Uyuşmazlık konularının ayrı ayrı değerlendirilmesinde fayda bulunmaktadır.
1- Sanık …’a atılı beden veya ruh sağlığını bozacak şekilde nitelikli cinsel saldırıya teşebbüs ve kişiyi hürriyetinden yoksun kılma suçlarının sabit olup olmadığı;
5237 sayılı Türk Ceza Kanunu’nun “Cinsel saldırı” başlığını taşıyan 102. maddesi;
“1) Cinsel davranışlarla bir kimsenin vücut dokunulmazlığını ihlâl eden kişi, mağdurun şikâyeti üzerine, iki yıldan yedi yıla kadar hapis cezası ile cezalandırılır.
2) Fiilin vücuda organ veya sair bir cisim sokulması suretiyle işlenmesi durumunda, yedi yıldan oniki yıla kadar hapis cezasına hükmolunur. Bu fiilin eşe karşı işlenmesi hâlinde, soruşturma ve kovuşturmanın yapılması mağdurun şikâyetine bağlıdır.
3) Suçun;
a) Beden veya ruh bakımından kendisini savunamayacak durumda bulunan kişiye karşı,
b) Kamu görevinin veya hizmet ilişkisinin sağladığı nüfuz kötüye kullanılmak suretiyle,
c) Üçüncü derece dâhil kan veya kayın hısımlığı ilişkisi içinde bulunan bir kişiye karşı,
d) Silâhla veya birden fazla kişi tarafından birlikte,
İşlenmesi hâlinde, yukarıdaki fıkralara göre verilen cezalar yarı oranında artırılır.
4) Suçun işlenmesi sırasında mağdurun direncinin kırılmasını sağlayacak ölçünün ötesinde cebir kullanılması durumunda kişi ayrıca kasten yaralama suçundan dolayı cezalandırılır.
5) Suçun sonucunda mağdurun beden veya ruh sağlığının bozulması hâlinde, on yıldan az olmamak üzere hapis cezasına hükmolunur.
6) Suç sonucu mağdurun bitkisel hayata girmesi veya ölümü hâlinde, ağırlaştırılmış müebbet hapis cezasına hükmolunur.” şeklinde iken, 28.06.2014 tarihli Resmî Gazete’de yayımlanarak yürürlüğe giren 6545 sayılı Kanun’un 58. maddesi ile yapılan değişiklik sonucu;
“(1) Cinsel davranışlarla bir kimsenin vücut dokunulmazlığını ihlâl eden kişi, mağdurun şikâyeti üzerine, beş yıldan on yıla kadar hapis cezası ile cezalandırılır. Cinsel davranışın sarkıntılık düzeyinde kalması hâlinde iki yıldan beş yıla kadar hapis cezası verilir.

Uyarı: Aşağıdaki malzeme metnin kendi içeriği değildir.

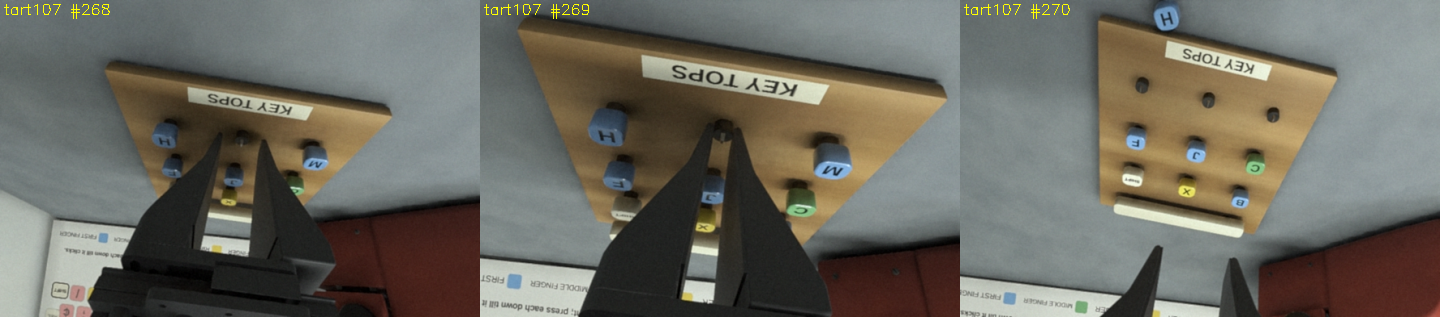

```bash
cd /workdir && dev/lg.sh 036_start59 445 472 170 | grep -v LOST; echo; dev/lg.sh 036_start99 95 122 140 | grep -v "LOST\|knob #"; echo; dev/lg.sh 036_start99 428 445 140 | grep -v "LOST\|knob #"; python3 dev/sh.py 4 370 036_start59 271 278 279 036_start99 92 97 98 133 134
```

(2) Fiilin vücuda organ veya sair bir cisim sokulması suretiyle gerçekleştirilmesi durumunda, on iki yıldan az olmamak üzere hapis cezasına hükmolunur. Bu fiilin eşe karşı işlenmesi hâlinde, soruşturma ve kovuşturmanın yapılması mağdurun şikâyetine bağlıdır.
(3) Suçun;
a) Beden veya ruh bakımından kendisini savunamayacak durumda bulunan kişiye karşı,
b) Kamu görevinin, vesayet veya hizmet ilişkisinin sağladığı nüfuz kötüye kullanılmak suretiyle,
c) Üçüncü derece dâhil kan veya kayın hısımlığı ilişkisi içinde bulunan bir kişiye karşı ya da üvey baba, üvey ana, üvey kardeş, evlat edinen veya evlatlık tarafından,
d) Silahla veya birden fazla kişi tarafından birlikte,
e) İnsanların toplu olarak bir arada yaşama zorunluluğunda bulunduğu ortamların sağladığı kolaylıktan faydalanmak suretiyle,
İşlenmesi hâlinde, yukarıdaki fıkralara göre verilen cezalar yarı oranında artırılır.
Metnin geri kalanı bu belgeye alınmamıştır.